As integrated circuits become smaller and smaller, it becomes increasingly difficult to create the many "guiding channels" that act like wires to move electrons around the circuit components.

This difficulty in wiring nanocircuits must be overcome if researchers are to continue developing the microscopic machines and sensors that represent the wave of the future in nanotechnology. A similar problem exists for researchers developing better magnetic imaging tools for medical diagnostics. Here the goal is to control the motion of magnetic field lines within the superconducting material, so that their motion does not produce noise that degrades the performance of the diagnostic device. A new approach and several novel devices described in a recent article in Nature Materials offer hope that the noise challenge has been overcome.

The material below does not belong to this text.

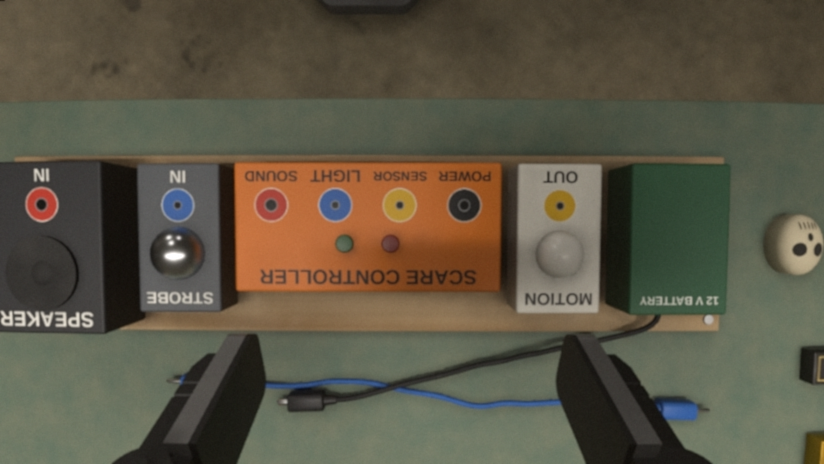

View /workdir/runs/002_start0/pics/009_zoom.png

In the November issue of Nature Materials, researchers Franco Nori of the Center for Theoretical Physics, Physics Department, Applied Physics Program, and the Center for the Study of Complex Systems at the University of Michigan and the Frontier Research System of the Institute of Physical and Chemical Research (RIKEN) in Tokyo, and Sergey Savel'ev of RIKEN have described a number of new ways to control the motion of flux quanta.

Magnetic fields penetrate superconducting materials via lattices of quantized magnetic flux, called vortices because electrons whirl around them without dissipating energy. Electrical currents, externally applied to superconducting devices, induce the motion of these magnetic flux quanta. This vortex motion produces noise that degrades the device performance in practical applications, such as the sensitive measuring of the magnetic fields produced by the brain. Therefore, the precise control of the motion of these vortices is of central importance for applications involving superconducting materials.

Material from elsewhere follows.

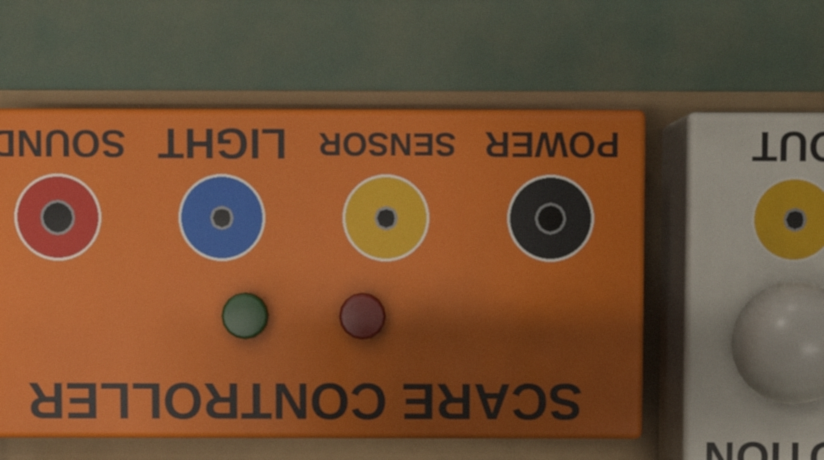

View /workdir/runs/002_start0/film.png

By controlling the motion of quanta inside superconducting materials, the new devices allow the design of micro-machines such as "pumps," "diodes" and "lenses" of magnetic flux quanta to create specific magnetic profiles within a given sample or device. This would give designers the ability to remove unwanted flux trapped inside superconducting devices and enable researchers to increase the magnetic field in designated target regions inside materials, which would "magnetically focus" nearby magnetic particles.

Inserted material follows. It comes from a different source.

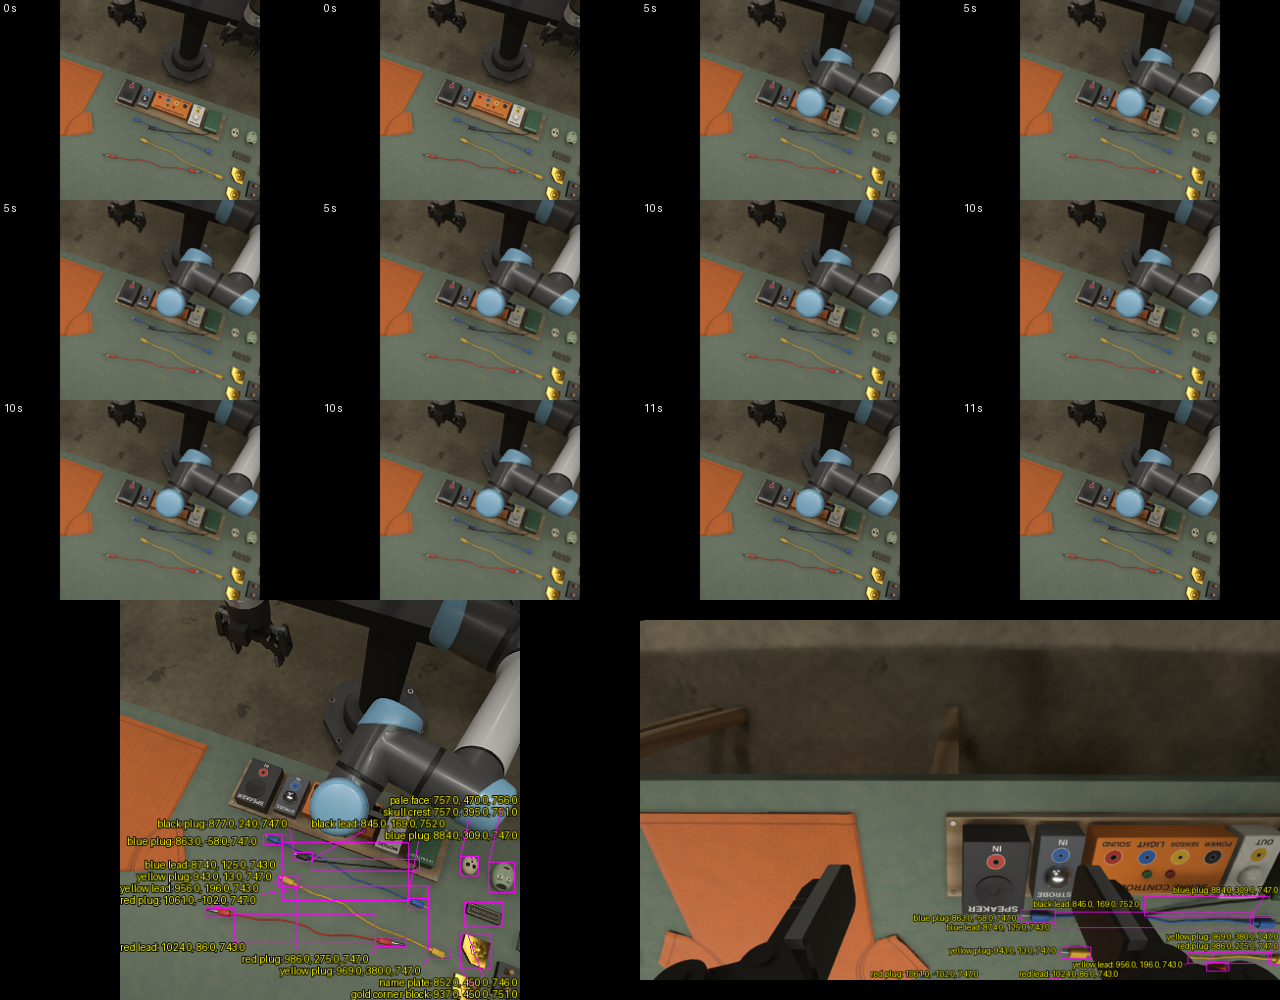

Inspired by the design of biological "motors" that use sawtooth-shaped spatially asymmetric structures (one slope of the sawtooth-shaped structure has a steep slope, and the other one a mild slope) to move small objects, Nori and Savel'ev propose using time-asymmetric forces to achieve a similar sawtooth pattern. By repeatedly pushing slowly in one direction, and fast in the opposite direction, they force magnetic flux quanta to move from one point to another inside materials. Their proposed solid-state devices could be used in specific technological applications, including the removal of unwanted fluctuating vortices inside the most sensitive magnetic field sensors used for medical imaging, and to sculpt the magnetic flux profile inside superconducting materials as needed for specific applications.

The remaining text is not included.